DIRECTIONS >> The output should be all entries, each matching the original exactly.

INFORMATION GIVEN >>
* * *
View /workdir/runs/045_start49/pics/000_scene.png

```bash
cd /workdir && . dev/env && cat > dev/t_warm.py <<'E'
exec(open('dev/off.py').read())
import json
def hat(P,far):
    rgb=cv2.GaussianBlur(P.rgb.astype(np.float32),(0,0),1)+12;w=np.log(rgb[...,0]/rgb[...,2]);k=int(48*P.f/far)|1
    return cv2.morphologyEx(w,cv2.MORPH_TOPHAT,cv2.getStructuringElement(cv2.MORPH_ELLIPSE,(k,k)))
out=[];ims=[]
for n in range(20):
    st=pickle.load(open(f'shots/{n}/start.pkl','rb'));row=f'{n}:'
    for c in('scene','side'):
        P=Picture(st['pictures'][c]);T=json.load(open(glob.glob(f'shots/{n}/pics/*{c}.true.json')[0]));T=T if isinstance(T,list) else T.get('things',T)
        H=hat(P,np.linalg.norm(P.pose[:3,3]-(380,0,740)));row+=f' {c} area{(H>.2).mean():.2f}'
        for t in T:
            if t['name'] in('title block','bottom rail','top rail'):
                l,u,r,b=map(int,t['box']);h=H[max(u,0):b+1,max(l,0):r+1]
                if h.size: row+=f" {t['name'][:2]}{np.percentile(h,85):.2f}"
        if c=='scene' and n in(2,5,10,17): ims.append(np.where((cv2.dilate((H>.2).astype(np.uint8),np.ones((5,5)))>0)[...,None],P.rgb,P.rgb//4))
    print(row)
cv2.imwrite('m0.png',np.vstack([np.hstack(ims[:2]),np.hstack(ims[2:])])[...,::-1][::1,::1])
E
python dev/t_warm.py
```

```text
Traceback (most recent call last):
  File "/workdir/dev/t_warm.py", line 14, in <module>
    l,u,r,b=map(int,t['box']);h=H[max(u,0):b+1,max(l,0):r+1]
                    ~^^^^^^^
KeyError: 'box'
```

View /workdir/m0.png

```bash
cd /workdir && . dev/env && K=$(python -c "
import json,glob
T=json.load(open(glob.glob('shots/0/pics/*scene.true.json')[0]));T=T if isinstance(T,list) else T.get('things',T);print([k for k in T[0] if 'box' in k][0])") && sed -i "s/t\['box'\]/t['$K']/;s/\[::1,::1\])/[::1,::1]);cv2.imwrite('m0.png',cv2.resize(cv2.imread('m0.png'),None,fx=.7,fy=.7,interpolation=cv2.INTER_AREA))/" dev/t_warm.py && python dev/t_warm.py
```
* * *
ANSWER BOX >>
View /workdir/runs/045_start49/pics/000_scene.png

```bash
cd /workdir && . dev/env && cat > dev/t_warm.py <<'E'
exec(open('dev/off.py').read())
import json
def hat(P,far):
    rgb=cv2.GaussianBlur(P.rgb.astype(np.float32),(0,0),1)+12;w=np.log(rgb[...,0]/rgb[...,2]);k=int(48*P.f/far)|1
    return cv2.morphologyEx(w,cv2.MORPH_TOPHAT,cv2.getStructuringElement(cv2.MORPH_ELLIPSE,(k,k)))
out=[];ims=[]
for n in range(20):
    st=pickle.load(open(f'shots/{n}/start.pkl','rb'));row=f'{n}:'
    for c in('scene','side'):
        P=Picture(st['pictures'][c]);T=json.load(open(glob.glob(f'shots/{n}/pics/*{c}.true.json')[0]));T=T if isinstance(T,list) else T.get('things',T)
        H=hat(P,np.linalg.norm(P.pose[:3,3]-(380,0,740)));row+=f' {c} area{(H>.2).mean():.2f}'
        for t in T:
            if t['name'] in('title block','bottom rail','top rail'):
                l,u,r,b=map(int,t['box']);h=H[max(u,0):b+1,max(l,0):r+1]
                if h.size: row+=f" {t['name'][:2]}{np.percentile(h,85):.2f}"
        if c=='scene' and n in(2,5,10,17): ims.append(np.where((cv2.dilate((H>.2).astype(np.uint8),np.ones((5,5)))>0)[...,None],P.rgb,P.rgb//4))
    print(row)
cv2.imwrite('m0.png',np.vstack([np.hstack(ims[:2]),np.hstack(ims[2:])])[...,::-1][::1,::1])
E
python dev/t_warm.py
```

```text
Traceback (most recent call last):
  File "/workdir/dev/t_warm.py", line 14, in <module>
    l,u,r,b=map(int,t['box']);h=H[max(u,0):b+1,max(l,0):r+1]
                    ~^^^^^^^
KeyError: 'box'
```

View /workdir/m0.png

```bash
cd /workdir && . dev/env && K=$(python -c "
import json,glob
T=json.load(open(glob.glob('shots/0/pics/*scene.true.json')[0]));T=T if isinstance(T,list) else T.get('things',T);print([k for k in T[0] if 'box' in k][0])") && sed -i "s/t\['box'\]/t['$K']/;s/\[::1,::1\])/[::1,::1]);cv2.imwrite('m0.png',cv2.resize(cv2.imread('m0.png'),None,fx=.7,fy=.7,interpolation=cv2.INTER_AREA))/" dev/t_warm.py && python dev/t_warm.py
```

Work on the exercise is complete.